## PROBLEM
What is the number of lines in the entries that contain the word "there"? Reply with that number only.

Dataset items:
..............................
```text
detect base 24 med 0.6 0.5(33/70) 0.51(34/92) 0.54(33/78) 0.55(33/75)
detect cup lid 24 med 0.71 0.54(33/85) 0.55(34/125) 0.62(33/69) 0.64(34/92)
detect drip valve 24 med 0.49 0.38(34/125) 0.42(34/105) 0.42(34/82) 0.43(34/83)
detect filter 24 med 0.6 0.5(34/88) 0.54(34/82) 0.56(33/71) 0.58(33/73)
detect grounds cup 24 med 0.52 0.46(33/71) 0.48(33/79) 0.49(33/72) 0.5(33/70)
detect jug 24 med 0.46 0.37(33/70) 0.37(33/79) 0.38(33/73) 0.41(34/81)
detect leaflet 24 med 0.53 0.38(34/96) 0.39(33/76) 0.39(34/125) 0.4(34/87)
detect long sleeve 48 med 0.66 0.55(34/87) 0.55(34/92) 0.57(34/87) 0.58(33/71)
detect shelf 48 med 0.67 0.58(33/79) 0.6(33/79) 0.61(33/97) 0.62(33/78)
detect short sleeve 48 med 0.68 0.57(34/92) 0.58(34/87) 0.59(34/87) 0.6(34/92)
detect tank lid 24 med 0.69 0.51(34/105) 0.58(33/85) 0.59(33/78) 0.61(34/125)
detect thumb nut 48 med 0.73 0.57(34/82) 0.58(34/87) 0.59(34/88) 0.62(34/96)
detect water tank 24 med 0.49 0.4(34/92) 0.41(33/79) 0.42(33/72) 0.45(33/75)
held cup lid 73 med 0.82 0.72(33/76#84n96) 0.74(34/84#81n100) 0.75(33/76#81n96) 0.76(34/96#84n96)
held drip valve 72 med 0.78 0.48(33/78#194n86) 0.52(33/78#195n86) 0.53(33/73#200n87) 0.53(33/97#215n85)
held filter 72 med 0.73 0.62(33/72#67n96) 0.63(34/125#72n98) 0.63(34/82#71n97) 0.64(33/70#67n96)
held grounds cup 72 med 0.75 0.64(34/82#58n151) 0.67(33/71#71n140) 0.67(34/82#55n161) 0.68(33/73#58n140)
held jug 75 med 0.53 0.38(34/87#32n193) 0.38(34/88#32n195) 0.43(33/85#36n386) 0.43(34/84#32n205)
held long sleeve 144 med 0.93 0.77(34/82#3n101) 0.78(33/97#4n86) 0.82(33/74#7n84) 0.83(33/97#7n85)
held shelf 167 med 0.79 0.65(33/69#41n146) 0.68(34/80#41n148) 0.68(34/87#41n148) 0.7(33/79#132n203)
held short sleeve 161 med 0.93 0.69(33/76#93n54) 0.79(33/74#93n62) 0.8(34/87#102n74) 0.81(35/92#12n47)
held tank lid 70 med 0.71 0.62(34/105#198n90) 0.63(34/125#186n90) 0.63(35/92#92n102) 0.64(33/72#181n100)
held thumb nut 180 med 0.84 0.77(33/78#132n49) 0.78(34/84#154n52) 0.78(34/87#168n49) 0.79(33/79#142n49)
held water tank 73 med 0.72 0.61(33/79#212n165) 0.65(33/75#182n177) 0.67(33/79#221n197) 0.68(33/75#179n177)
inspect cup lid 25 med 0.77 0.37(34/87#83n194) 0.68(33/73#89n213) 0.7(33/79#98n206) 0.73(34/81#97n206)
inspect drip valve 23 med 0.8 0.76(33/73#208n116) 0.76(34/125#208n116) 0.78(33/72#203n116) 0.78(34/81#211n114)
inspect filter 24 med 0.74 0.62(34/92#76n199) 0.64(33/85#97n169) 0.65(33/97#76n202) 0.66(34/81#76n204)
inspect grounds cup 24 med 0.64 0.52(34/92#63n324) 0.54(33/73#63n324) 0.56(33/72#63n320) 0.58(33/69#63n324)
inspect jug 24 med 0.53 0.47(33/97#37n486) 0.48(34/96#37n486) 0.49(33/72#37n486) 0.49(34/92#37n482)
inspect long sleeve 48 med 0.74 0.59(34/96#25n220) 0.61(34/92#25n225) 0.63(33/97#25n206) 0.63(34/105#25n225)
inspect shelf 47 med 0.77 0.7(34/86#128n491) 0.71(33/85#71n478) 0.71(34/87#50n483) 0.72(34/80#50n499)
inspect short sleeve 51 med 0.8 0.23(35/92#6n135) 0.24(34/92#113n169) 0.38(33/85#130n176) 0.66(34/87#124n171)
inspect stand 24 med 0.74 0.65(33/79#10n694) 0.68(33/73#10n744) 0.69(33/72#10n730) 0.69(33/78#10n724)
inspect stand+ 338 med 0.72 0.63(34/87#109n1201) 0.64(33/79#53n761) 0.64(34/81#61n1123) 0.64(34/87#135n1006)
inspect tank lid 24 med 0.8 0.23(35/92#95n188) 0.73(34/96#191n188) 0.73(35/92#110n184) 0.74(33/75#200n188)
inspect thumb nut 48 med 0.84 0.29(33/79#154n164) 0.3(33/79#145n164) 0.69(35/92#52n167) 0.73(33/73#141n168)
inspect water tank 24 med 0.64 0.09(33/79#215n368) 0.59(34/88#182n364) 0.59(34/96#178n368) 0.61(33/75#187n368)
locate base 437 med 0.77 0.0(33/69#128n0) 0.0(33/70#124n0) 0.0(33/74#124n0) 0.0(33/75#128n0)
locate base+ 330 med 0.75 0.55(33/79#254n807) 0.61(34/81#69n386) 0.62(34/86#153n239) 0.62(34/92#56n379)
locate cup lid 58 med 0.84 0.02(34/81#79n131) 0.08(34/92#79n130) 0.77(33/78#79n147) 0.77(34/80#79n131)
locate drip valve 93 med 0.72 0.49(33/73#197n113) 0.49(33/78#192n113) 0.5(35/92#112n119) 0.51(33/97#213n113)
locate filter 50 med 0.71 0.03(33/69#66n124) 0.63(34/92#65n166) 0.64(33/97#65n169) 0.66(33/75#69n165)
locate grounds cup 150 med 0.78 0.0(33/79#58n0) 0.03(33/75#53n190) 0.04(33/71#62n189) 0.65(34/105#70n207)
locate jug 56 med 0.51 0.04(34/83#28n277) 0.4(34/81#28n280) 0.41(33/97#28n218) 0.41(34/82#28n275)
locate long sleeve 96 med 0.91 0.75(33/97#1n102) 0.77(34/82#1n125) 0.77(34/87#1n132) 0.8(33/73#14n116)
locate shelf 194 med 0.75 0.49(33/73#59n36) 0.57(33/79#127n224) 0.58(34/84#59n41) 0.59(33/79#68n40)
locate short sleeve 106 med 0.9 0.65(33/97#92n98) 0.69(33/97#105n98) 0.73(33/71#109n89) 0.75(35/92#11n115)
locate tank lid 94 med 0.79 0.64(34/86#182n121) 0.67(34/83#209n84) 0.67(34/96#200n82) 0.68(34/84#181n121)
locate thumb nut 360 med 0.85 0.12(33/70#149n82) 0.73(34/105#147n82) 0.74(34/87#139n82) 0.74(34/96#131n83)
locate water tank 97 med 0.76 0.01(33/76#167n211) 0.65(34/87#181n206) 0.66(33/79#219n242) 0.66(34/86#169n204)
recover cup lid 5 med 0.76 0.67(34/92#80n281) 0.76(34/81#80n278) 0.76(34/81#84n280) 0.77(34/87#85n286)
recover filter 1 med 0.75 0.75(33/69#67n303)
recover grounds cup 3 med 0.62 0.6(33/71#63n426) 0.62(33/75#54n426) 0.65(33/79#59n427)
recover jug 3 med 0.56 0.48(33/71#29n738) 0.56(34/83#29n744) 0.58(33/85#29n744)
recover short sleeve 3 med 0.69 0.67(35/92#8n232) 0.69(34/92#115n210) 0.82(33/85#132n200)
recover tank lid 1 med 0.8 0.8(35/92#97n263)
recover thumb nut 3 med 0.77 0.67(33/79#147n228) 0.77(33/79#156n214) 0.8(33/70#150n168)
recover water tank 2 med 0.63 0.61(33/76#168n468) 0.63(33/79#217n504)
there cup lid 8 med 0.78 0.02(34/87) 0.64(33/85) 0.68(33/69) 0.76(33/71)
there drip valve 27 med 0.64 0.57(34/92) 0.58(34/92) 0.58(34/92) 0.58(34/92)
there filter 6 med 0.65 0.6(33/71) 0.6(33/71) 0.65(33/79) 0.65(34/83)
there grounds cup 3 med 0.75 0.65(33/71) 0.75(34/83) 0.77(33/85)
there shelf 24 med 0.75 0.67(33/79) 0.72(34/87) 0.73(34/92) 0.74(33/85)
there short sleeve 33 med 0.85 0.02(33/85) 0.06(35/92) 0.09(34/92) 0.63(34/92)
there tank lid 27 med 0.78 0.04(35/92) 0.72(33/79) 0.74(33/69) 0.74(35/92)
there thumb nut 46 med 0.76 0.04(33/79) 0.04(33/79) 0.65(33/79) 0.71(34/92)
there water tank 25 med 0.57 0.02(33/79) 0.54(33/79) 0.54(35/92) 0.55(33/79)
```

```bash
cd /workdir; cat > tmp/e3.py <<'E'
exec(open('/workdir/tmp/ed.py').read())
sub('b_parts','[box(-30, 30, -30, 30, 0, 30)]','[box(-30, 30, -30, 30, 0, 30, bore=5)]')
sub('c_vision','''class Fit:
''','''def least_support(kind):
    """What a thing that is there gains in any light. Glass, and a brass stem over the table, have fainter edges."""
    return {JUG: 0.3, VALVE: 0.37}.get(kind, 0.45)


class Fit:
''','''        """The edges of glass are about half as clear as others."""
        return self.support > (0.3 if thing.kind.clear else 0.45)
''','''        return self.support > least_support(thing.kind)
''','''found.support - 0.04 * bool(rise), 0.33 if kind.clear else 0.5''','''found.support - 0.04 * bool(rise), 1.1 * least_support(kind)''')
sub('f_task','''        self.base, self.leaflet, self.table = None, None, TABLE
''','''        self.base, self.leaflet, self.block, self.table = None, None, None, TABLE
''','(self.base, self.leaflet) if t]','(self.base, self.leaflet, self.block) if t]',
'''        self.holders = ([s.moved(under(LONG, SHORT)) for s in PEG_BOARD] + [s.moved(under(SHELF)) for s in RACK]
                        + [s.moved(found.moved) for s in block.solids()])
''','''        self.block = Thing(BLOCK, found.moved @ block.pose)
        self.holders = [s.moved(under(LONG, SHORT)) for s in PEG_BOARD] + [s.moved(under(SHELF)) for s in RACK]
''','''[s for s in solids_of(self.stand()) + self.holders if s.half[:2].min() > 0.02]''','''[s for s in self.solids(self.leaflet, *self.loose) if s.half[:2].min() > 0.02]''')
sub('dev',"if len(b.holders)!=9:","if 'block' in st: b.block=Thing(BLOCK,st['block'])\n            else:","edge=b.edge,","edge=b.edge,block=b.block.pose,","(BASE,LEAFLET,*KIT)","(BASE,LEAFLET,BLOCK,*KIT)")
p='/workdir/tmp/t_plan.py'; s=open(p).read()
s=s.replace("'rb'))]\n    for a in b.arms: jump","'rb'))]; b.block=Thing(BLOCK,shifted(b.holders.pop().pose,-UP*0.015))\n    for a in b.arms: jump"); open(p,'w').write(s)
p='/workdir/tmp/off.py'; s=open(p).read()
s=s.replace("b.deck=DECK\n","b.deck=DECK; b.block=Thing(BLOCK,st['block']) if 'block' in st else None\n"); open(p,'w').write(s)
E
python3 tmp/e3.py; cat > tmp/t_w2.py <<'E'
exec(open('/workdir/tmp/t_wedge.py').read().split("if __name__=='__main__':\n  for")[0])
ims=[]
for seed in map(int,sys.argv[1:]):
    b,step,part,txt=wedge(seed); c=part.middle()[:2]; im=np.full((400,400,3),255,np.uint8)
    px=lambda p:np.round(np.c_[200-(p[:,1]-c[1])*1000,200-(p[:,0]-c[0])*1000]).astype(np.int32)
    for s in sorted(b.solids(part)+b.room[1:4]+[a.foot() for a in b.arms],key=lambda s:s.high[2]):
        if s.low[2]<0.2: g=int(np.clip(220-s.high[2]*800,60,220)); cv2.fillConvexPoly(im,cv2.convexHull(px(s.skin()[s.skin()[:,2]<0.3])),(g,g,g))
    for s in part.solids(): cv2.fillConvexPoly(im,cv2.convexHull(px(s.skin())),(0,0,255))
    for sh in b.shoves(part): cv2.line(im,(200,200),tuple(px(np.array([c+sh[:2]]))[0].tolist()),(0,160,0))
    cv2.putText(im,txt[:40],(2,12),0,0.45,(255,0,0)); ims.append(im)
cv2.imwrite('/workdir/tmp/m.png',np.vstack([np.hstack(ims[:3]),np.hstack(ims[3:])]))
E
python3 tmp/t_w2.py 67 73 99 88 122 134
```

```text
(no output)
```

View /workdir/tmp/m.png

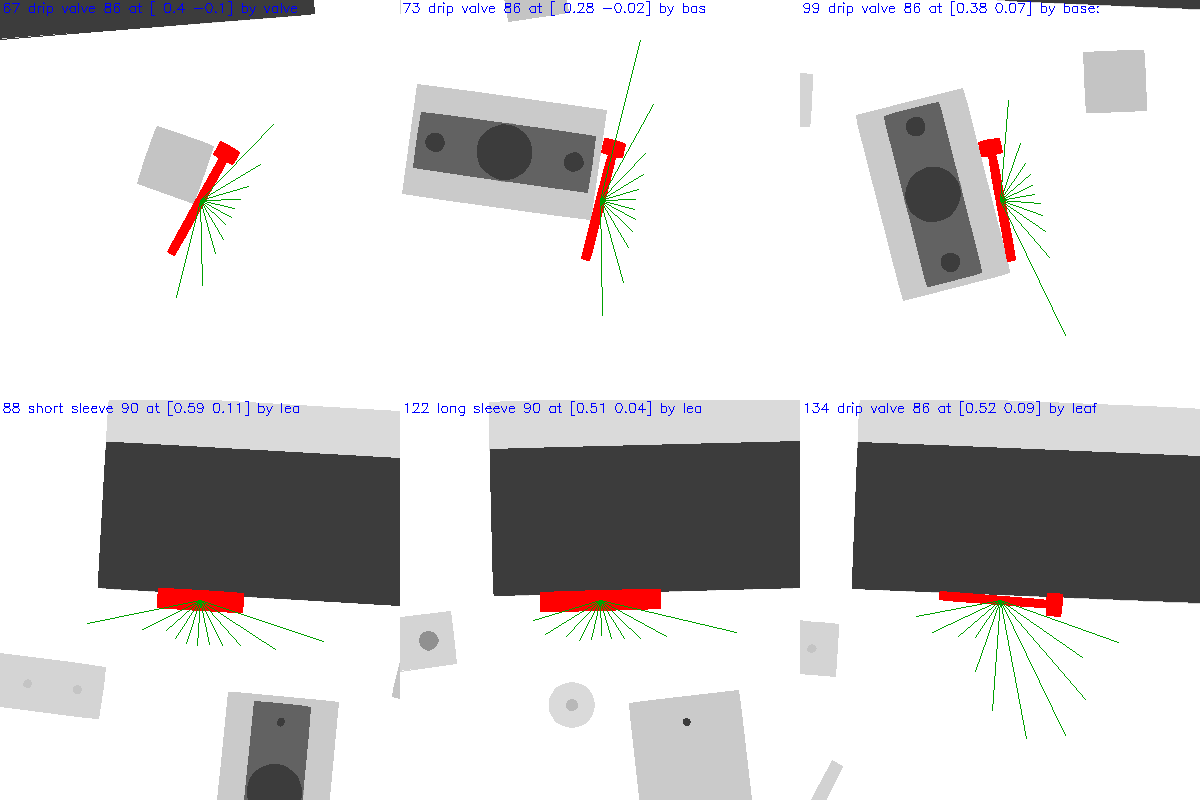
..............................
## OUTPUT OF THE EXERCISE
10